Their analysis and proposals are sound. They argue that we don’t have enough information on comparative effectiveness and that our payment systems provide no incentives to patients or providers to choose treatments that offer the best quality at the lowest cost. They endorse a value-based approach to insurance design.

But these excellent ideas aren’t new. Proposing them will accomplish nothing without public understanding and public support. And we will not get understanding and support without a form of educative political leadership that -- with the exception of former Oregon governor John Kitzhaber -- has been almost altogether lacking. (Also see the speech I proposed for the Vermont governor in my October 27 post.)
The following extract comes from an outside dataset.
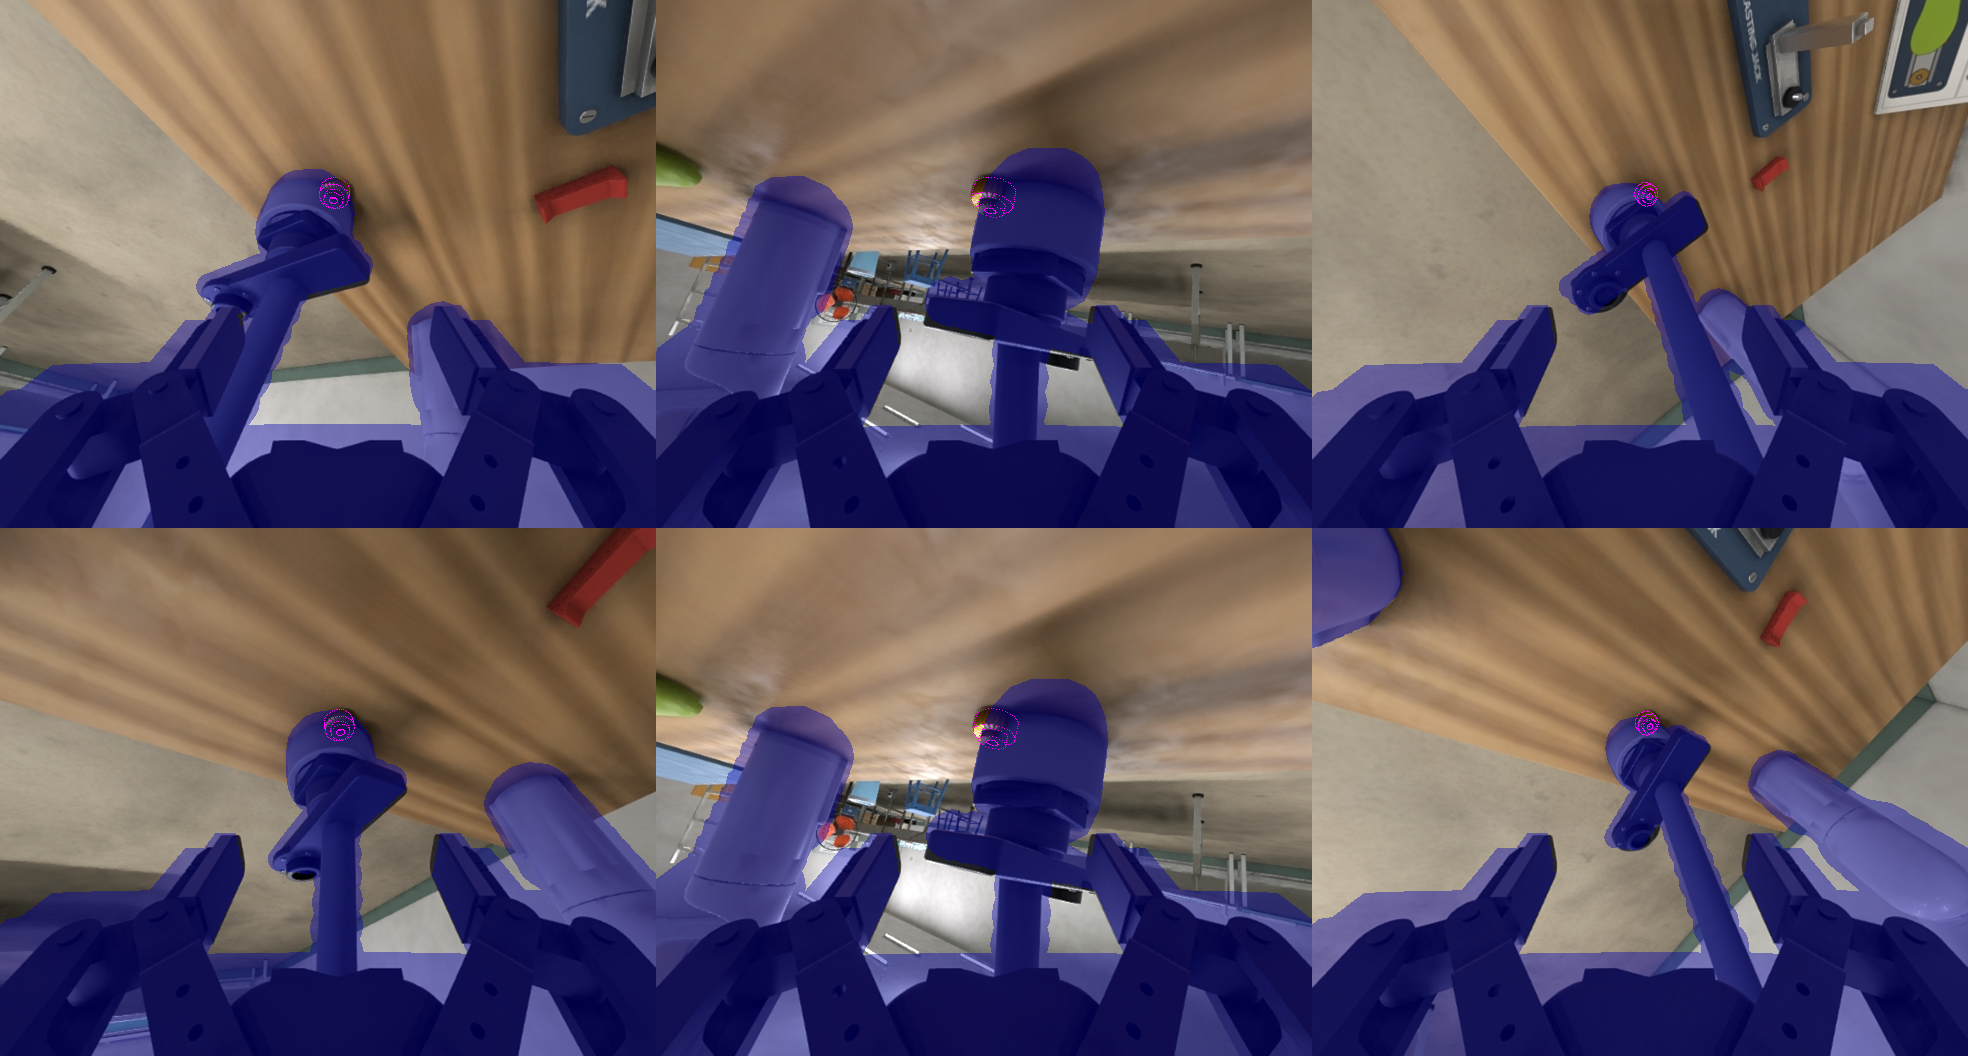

I’m not a politician. I can’t claim to know how a political leader could pursue this kind of educative strategy and win votes. The political challenge, however, is like a clinical challenge that nurses and doctors deal with every day. Hectoring patients about losing weight or cutting down on tobacco or alcohol doesn’t work. But motivational interviewing, which involves meeting patients where they are in their understanding and readiness for change, and helping them take the next step, however small, often does. Skillful clinicians do this well with individual patients. Skillful political leaders can do the same with populations.

The fact that the two New England Journal articles come from the non-partisan Congressional Budget Office is important. Orszag and Ellis lay out the extent of the problem posed by health care costs in a careful, hard-to-challenge manner. They suggest many of the steps we will have to take. What they don’t do is make any mention of the need for political leaders to take the analysis and run with it. Let’s hope that some the Representatives and Senators they advise take the baton from them.